US LHC Computing Review Nov 2001

This was a DoE review of the US ATLAS and CMS computing projects. The reviews were to cover their core software and Tier 1 & 2 center work. Each experiment was given about a day to make their case. It was way to compressed to allow much depth and no time to talk details, so these notes just point out tidbits I picked up that might be of interest to GLAST.

CMS

In fact, CMS did not get into much detail on their technical work and not much of what they said appeared to be of interest to us, partly because of the technology decisions they have made (eg following what used to be called LHC++).

They did have one product called Ignominy that could be of interest. Its goal is to analyze software for complexity and show its structure. It appears to not be CMS-specific.

ATLAS

ATHENA has been accepted by ATLAS. They have recently completed the migration to CMT. Their supported OS' are linux and solaris, with the latter a poor cousin just maintained to show that the code builds on a 2nd OS.

 They have built a layer on top of the Gaudi TDS - called StoreGate. They said it was necessary to address shortcomings of the TDS. No details. There is also a new data type called DataLink. It sounds like what we need to relate one kind of data to another - eg MC contributions to a CAL log readout, or hits on a track. I think it is bi-directional. Don't know if it depends on StoreGate.

They have extended IDL (now ADL) to auto-generate code for the PDS, ie the converters and streamers for both Objectivity and Root.

All of LHC is looking at migrating to a hybrid datastore consisting of Root files organized by an RDBS. STAR is already doing this.

They have created a service hooking G4 up to ATHENA.

They say their Root converters are now done - no more blobs. They also said they had an ntuple problem - they were only using memory-resident ntuples so far? Does that mean we are too? Aren't we using their ntuple service?

Support

Neither experiment has a bug tracking system. Both make do with a mailing list and don't seem so unhappy about the situation.

They are doing nightly builds. They use AFS for code distribution. Presumably we could too if we wanted for linux, assuming we sort out the site-dependent stuff that Alex is looking at.

They differentiate between Developer's and Production releases. Should we too?
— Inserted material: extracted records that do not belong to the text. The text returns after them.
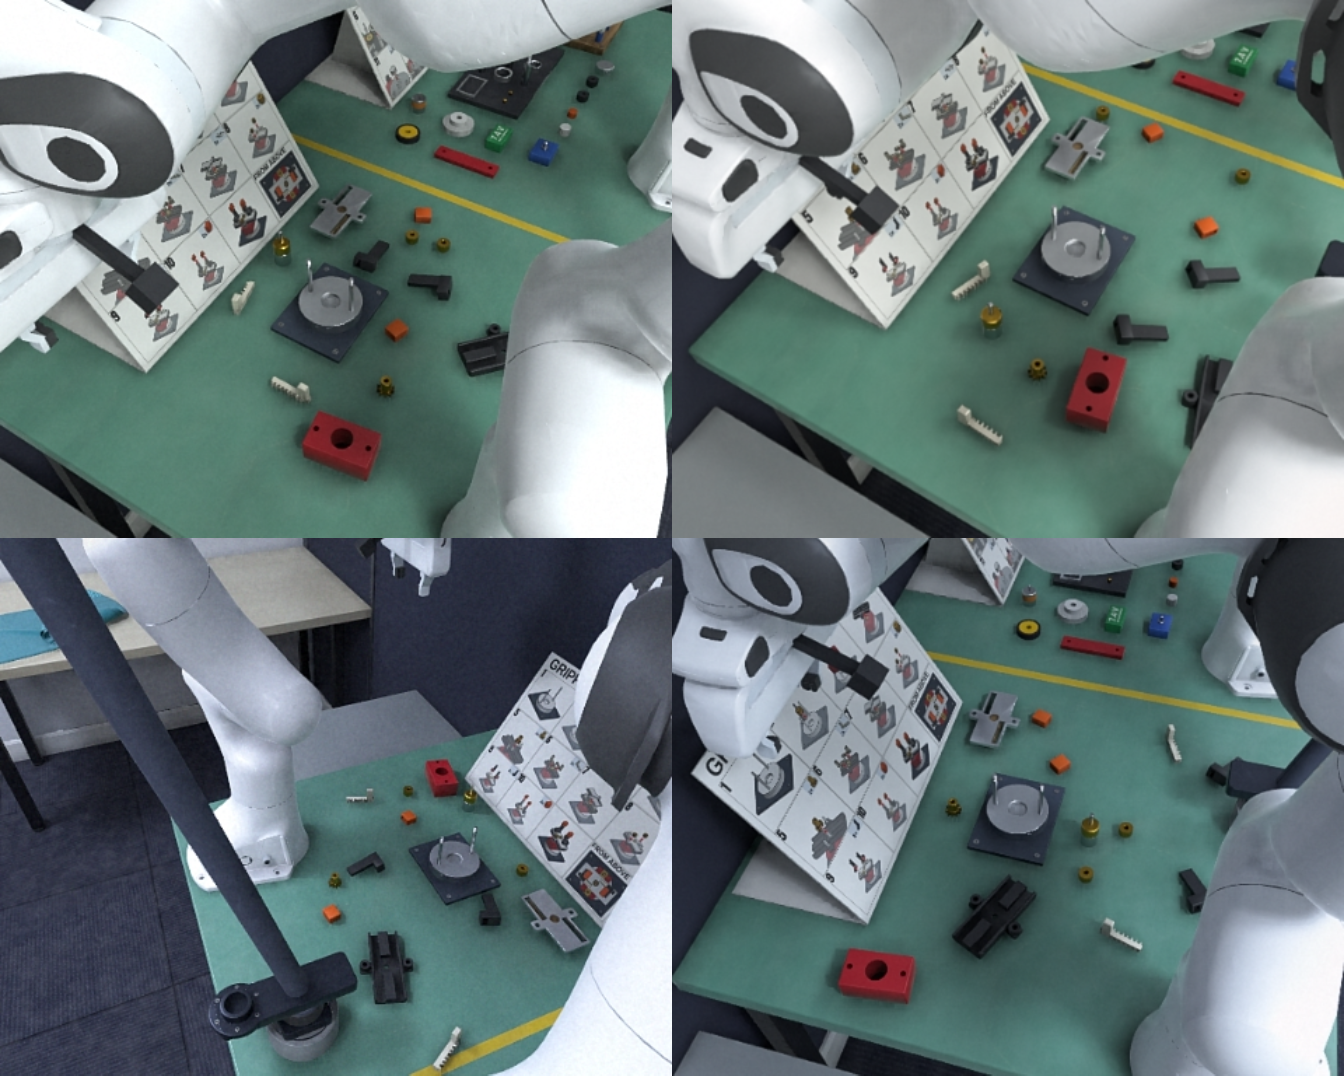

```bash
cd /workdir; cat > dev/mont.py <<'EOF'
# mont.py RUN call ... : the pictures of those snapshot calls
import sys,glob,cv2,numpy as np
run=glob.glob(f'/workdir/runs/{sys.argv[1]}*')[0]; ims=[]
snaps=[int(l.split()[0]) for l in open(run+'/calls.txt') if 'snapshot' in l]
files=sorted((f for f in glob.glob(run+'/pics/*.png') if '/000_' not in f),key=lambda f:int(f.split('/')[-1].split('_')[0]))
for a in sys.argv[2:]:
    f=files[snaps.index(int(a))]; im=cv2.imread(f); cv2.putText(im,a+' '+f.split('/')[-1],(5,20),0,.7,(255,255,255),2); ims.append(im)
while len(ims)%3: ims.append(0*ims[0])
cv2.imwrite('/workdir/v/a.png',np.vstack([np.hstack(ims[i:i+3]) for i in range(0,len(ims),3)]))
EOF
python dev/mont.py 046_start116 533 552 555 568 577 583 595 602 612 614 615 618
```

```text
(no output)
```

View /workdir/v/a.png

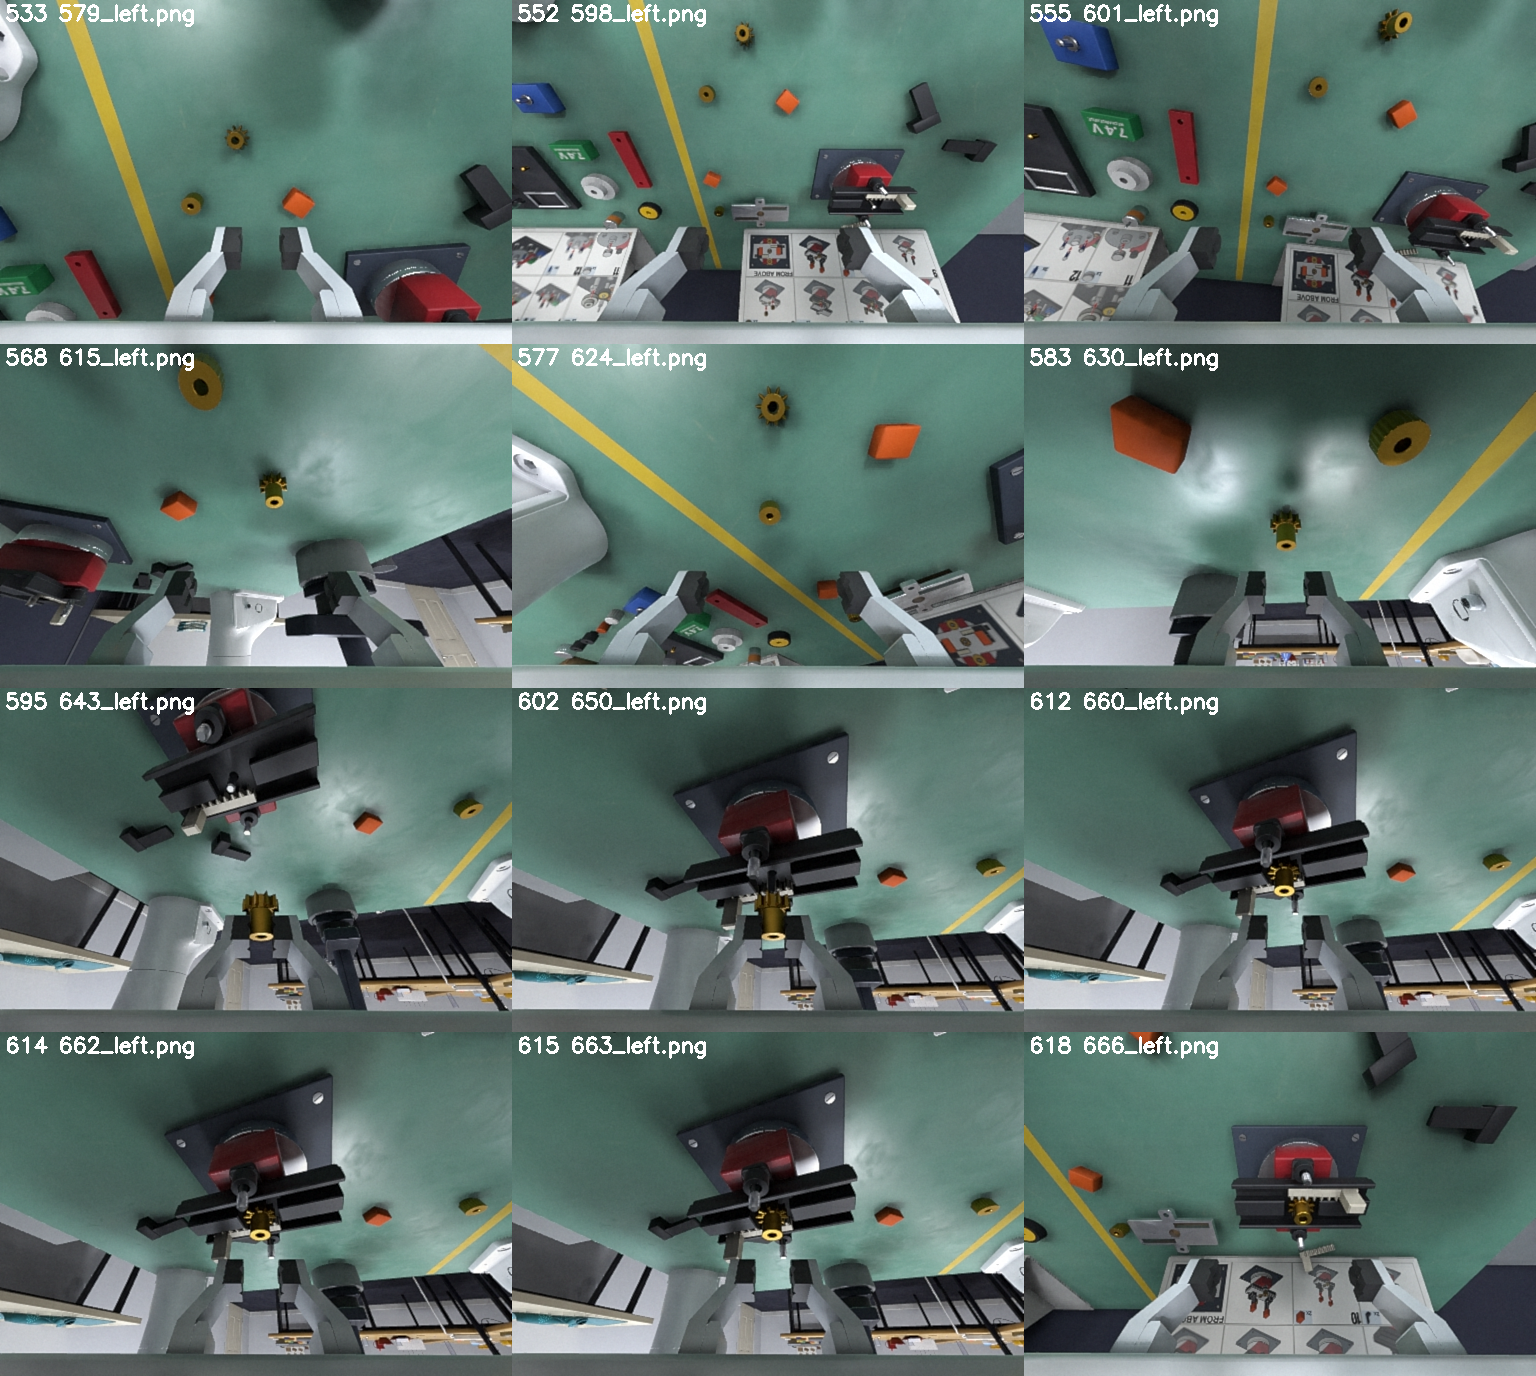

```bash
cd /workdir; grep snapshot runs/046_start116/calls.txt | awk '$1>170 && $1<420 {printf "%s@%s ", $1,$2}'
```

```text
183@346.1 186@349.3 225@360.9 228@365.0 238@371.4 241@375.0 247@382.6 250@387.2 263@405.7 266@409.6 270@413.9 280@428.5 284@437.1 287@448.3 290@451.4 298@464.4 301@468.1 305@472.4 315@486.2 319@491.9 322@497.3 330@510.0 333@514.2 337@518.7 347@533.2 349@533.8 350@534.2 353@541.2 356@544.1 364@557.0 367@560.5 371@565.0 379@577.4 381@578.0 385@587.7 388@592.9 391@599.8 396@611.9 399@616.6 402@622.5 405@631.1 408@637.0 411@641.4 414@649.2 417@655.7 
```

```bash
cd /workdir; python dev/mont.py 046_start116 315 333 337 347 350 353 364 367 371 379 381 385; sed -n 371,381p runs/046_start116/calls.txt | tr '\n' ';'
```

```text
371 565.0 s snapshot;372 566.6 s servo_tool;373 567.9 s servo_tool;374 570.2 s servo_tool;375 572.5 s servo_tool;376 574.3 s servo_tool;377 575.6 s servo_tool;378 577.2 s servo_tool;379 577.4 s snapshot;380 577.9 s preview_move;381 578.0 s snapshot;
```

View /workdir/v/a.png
Coding compliance: they were using something called Code Wizard, but it only addressed maybe 1/2 of their rules and updating it would be too hard. They will investigate using the same tool that ALICE does, written for them by an Italian software house - and said to be available to CERN experiments.

There is a package called pacman, written by Saul Youssef of BU, for code distribution and installation. It works off tarballs and rpms. Not sure if this would help us. We should investigate InstallShield for Windows.

They've written a user guide. Perhaps we should look at it.